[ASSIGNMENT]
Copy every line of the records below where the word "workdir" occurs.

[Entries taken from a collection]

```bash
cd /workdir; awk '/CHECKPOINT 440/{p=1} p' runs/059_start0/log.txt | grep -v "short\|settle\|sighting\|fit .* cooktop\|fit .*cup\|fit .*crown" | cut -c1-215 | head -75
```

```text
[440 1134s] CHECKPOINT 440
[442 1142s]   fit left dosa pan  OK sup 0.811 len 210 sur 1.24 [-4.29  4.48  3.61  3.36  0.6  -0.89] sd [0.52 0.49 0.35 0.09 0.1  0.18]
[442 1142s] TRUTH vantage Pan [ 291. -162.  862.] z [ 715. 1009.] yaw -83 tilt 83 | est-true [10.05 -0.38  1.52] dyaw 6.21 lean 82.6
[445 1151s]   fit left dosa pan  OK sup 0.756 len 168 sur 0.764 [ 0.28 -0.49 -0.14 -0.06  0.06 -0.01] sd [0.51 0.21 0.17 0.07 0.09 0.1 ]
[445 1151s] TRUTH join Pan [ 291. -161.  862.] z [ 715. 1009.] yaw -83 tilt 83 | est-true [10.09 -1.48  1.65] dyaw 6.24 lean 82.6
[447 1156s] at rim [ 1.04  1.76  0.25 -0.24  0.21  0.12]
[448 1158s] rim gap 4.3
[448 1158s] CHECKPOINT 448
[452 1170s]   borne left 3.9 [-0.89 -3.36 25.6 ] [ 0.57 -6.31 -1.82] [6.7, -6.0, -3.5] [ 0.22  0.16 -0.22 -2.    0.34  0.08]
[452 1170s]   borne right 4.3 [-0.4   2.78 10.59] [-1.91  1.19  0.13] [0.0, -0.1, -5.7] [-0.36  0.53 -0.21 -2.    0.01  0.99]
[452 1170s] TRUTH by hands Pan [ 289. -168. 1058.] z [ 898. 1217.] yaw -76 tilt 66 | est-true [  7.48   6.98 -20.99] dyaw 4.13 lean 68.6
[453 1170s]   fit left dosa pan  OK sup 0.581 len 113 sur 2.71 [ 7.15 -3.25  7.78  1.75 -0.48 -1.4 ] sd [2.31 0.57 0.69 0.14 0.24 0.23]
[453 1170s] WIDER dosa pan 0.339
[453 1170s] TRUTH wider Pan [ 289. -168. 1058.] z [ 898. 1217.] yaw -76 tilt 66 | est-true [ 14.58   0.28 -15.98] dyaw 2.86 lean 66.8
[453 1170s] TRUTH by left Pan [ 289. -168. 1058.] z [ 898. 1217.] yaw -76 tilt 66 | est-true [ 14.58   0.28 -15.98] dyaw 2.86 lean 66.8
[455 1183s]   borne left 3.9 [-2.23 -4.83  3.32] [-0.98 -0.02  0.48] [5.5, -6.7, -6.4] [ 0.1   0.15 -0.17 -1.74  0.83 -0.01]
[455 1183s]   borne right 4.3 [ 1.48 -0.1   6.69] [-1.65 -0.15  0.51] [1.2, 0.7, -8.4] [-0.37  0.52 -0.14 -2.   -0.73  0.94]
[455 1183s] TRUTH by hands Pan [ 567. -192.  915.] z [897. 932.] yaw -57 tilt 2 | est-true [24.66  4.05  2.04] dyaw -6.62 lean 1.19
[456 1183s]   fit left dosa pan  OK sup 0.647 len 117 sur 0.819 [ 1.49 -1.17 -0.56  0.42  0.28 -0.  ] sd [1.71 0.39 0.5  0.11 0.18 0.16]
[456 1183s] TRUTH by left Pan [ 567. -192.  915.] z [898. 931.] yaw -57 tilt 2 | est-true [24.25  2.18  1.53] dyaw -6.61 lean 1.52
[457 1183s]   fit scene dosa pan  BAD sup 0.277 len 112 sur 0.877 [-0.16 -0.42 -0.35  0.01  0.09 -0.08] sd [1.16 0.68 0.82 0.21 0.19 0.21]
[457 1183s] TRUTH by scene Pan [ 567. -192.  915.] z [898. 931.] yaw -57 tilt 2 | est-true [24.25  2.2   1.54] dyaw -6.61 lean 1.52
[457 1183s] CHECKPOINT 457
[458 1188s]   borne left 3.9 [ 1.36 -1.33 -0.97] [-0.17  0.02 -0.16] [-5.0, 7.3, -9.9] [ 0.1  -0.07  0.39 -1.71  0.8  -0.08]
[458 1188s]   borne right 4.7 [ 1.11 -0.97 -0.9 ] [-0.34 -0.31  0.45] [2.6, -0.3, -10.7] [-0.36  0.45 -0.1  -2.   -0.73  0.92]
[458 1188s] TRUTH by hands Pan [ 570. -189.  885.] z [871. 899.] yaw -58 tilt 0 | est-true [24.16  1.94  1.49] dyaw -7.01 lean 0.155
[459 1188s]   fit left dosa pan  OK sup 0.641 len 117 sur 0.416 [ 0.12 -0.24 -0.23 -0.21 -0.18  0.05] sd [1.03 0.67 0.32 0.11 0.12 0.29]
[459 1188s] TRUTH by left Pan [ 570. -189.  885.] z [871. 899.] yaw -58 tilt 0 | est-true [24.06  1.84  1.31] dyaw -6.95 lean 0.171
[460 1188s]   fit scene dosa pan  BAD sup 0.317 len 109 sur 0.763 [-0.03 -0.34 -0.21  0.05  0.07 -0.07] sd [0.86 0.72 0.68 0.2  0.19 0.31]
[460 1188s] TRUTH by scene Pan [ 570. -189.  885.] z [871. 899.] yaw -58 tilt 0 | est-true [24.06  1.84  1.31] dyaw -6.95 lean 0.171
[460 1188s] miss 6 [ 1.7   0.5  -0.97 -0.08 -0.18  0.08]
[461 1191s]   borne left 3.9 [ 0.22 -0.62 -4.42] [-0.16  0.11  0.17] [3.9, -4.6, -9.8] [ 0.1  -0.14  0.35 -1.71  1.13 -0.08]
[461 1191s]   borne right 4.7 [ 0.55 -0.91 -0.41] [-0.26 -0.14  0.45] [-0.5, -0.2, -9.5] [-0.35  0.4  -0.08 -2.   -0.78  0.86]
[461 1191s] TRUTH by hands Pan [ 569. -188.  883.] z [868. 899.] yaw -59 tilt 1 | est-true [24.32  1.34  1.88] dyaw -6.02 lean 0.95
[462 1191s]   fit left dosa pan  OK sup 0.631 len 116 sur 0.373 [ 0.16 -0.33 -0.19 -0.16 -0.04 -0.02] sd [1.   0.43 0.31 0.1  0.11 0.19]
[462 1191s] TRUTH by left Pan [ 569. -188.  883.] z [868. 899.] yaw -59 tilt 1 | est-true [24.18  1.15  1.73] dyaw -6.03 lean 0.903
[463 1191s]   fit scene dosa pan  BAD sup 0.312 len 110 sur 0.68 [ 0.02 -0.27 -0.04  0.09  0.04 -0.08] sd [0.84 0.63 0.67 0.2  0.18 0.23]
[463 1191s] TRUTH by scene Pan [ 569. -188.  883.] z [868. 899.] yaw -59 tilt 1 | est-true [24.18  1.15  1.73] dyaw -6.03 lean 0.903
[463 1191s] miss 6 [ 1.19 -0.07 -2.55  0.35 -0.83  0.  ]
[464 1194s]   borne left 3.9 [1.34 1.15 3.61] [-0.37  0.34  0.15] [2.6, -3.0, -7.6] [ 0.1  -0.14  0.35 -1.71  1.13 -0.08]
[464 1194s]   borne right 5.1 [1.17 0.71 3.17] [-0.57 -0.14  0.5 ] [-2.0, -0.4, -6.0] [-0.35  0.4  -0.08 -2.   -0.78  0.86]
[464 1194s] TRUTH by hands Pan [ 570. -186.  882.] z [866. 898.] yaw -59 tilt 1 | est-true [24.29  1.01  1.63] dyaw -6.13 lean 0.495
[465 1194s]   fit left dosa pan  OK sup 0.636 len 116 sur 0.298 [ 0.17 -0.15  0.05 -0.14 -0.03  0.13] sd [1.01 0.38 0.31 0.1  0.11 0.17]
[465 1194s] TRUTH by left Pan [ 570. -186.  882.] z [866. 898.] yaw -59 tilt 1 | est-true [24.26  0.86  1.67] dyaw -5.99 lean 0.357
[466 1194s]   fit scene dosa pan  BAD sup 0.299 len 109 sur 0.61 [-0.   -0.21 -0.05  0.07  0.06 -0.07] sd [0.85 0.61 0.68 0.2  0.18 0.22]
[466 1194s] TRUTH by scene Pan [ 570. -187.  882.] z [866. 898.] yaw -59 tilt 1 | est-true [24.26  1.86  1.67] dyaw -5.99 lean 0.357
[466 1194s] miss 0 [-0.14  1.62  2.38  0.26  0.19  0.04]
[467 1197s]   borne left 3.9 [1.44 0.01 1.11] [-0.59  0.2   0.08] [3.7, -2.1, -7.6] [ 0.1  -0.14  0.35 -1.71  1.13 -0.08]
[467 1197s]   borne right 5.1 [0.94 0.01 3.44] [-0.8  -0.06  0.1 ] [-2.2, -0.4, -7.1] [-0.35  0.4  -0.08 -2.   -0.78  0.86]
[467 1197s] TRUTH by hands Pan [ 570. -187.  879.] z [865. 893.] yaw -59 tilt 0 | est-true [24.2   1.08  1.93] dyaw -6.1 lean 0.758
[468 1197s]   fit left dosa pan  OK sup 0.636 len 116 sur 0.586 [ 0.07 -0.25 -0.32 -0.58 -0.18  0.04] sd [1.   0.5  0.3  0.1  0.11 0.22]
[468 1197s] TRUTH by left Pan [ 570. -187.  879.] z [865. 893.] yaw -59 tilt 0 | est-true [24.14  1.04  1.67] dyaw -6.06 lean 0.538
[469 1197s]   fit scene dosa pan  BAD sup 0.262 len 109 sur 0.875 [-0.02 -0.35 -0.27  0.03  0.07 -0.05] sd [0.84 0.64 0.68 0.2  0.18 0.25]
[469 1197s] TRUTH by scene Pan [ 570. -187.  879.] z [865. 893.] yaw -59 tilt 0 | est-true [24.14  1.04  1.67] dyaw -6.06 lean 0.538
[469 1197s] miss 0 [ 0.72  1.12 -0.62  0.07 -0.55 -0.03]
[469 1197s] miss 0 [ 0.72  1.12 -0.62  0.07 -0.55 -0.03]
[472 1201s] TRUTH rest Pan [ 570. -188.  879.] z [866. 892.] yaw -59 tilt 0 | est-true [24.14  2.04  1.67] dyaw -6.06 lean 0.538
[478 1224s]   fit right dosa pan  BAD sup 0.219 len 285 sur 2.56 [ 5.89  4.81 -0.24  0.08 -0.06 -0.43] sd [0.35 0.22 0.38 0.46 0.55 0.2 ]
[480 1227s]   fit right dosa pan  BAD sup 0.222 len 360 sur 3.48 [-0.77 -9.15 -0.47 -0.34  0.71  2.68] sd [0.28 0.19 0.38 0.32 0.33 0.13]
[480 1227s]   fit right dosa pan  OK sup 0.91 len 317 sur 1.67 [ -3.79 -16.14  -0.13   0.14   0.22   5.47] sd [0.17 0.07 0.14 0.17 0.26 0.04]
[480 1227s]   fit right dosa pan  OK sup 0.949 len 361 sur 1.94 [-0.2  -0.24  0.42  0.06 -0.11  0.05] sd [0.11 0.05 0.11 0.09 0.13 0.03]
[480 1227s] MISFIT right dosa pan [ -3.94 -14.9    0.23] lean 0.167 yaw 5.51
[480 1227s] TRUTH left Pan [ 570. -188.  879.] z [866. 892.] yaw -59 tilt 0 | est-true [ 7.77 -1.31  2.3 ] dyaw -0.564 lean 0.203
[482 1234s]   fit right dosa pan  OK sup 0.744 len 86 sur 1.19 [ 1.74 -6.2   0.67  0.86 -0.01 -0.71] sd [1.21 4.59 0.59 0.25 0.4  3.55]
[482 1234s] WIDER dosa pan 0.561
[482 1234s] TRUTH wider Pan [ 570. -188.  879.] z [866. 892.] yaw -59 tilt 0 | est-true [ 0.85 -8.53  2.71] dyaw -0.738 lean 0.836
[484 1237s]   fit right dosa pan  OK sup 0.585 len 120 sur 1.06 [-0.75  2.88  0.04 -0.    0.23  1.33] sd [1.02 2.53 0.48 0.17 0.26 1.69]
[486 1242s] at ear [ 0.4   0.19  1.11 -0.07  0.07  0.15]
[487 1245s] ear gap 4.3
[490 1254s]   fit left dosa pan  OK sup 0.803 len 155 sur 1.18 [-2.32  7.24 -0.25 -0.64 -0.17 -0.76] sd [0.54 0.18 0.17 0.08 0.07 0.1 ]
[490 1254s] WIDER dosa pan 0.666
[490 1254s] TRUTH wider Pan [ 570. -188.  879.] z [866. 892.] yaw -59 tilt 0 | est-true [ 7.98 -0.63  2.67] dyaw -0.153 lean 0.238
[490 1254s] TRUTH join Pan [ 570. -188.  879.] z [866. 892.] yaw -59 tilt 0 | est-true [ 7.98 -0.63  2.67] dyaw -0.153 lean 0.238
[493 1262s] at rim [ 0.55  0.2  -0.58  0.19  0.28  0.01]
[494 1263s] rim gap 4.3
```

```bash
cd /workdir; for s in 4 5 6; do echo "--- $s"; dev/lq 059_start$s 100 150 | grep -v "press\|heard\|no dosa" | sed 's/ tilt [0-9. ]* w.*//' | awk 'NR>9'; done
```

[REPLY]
cd /workdir; awk '/CHECKPOINT 440/{p=1} p' runs/059_start0/log.txt | grep -v "short\|settle\|sighting\|fit .* cooktop\|fit .*cup\|fit .*crown" | cut -c1-215 | head -75
cd /workdir; for s in 4 5 6; do echo "--- $s"; dev/lq 059_start$s 100 150 | grep -v "press\|heard\|no dosa" | sed 's/ tilt [0-9. ]* w.*//' | awk 'NR>9'; done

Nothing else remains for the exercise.